Macron’s France is remaking itself again

The French Republic had to be built but then it had to be preserved. Its very attempts to conserve itself in the face of constant instability however, is what creates the tension and magic of France.

notre dame france rebuilt
Preliminary work begins in the Notre-Dame Cathedral, three months after a major fire, in Paris, France July 17, 2019. Credit: REUTERS / Alamy Stock Photo.

On my visit to Paris to cover the second round of the Presidential election I stayed in an apartment just around the corner from the Metro station ‘Crimée’, consecrated in 1910 to commemorate the Crimean War a couple of stops away from Metro ‘Stalingrad’. It takes just a few minutes to cross from the nineteenth to the twentieth century. The terminus of the line is station ‘8 Mai 1945’ (Victory in Europe day). By contrast, in London, tube stops are generally named after the part of London they happen to be in: Aldgate station is found in Aldgate, East London. Aldgate was built on the site of a gate in the old city’s wall. Old Street got its name from a Roman road which ran out to Colchester. Bank station serves the Bank of England.

Sometimes I think there really is something to the cliché that the English are a fundamentally empirical people, who prefer the simple, quiet life, while Continentals live in elegant abstractions. We have to see things to believe them; the French see what they want to believe.
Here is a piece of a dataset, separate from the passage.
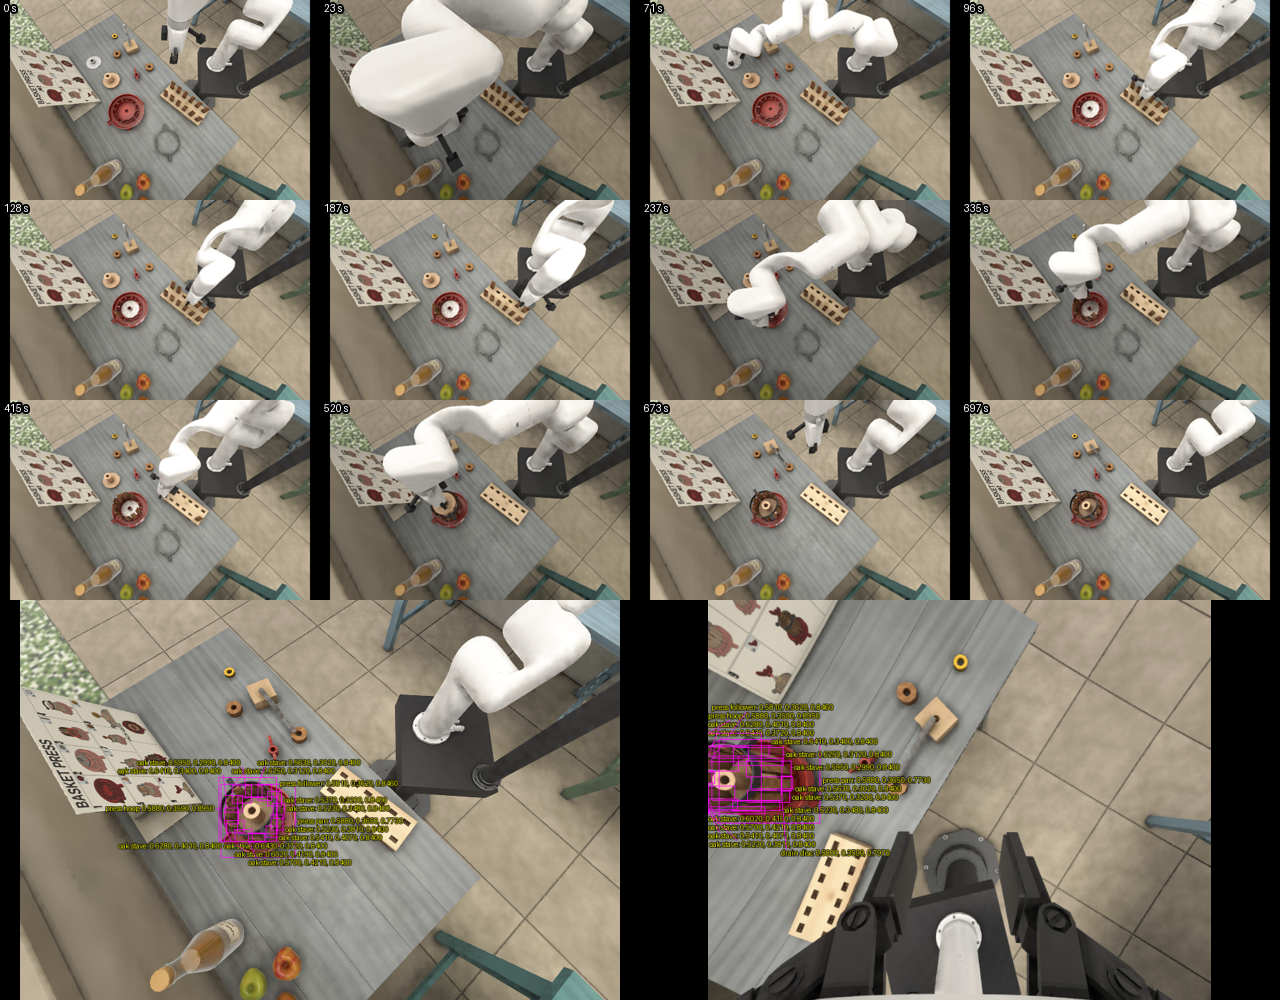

For the motion: Isn’t a pint of beer just right while a half-litre is too small and a litre too big? Who actually knows how long a metre is?

Against the motion: Of course, France’s story takes in great historical transformations, but it also includes powerful continuities. The Revolutionary project and the modern secular state co-exist with other forms of national belonging, including an older Catholic France, which shows its face in moments of crisis. When Notre-Dame went up in flames in 2019, this sacred heart of French Catholicism, home to the nation’s most revered relic, the Crown of Thorns, an object of veneration for close to sixteen centuries, all of France wept.

According to the nineteenth century historian Ernest Renan’s famous formulation, a nation’s soul is made up of two halves: ‘a rich legacy of memories’ and ‘present-day consent, the desire to live together’. I would add that one of the special qualities of French life, indeed one of its most magical qualities, is the creative friction at work in the national spirit. The Republic had to be built. But then it had to be preserved. The second project inevitably rubs up against the spirit of the first. A new society cannot have its foundations in the rubble of the old — it is a society that must keep running just to stand still.

France’s dramatic turning points have left foreign observers spellbound. After the events of 1789 and then the Terror, and after ’68 and the Barricades, who could deny that the world could never return to the way it had been before? Since the Revolution, in times of crisis, Republican France has had severe difficulties both at home and abroad, but it has always risen to the challenge.

Since Charles de Gaulle’s creation of the Fifth Republic (a political system which justifies the commonly used phrase ‘elected dictatorship’ because of the power invested in the figure of the Presidency), French society is perceived to have become increasingly ossified. Its revolutionary left and patrician right alike both lionise and defend to the hilt a small ‘c’ conservative social settlement which appears more suitable for the twentieth century than the twenty-first.

In 2017, the French found themselves at another turning point. They elected a creature of the French establishment who nonetheless promised to rip up its rules. Emmanuel Macron advertised his plans to transform France into a ‘start-up’ nation. He destroyed the traditional forces of the country’s political centre to win the Presidency. And yet his message to the French was hardly novel: we have to change to preserve the country we love, he told them.

Five years on, the jury is still out. Unemployment is down, and it is pretty widely accepted that Macron has done a fairly good job in helping France to negotiate some of the harsher headwinds that have buffeted western democracies in recent years. In his second term, his new mandate gives him an opportunity to make the kind of fundamental changes he promised in 2017.

And yet, many fear that if the French system cannot be saved by putting one of its very brightest and best qualified graduates in power for a decade, then it cannot be saved at all. And if so, the French will have to begin their story all over again. They will have to exchange their old memories for present hope, and the detritus of the past for a brighter future.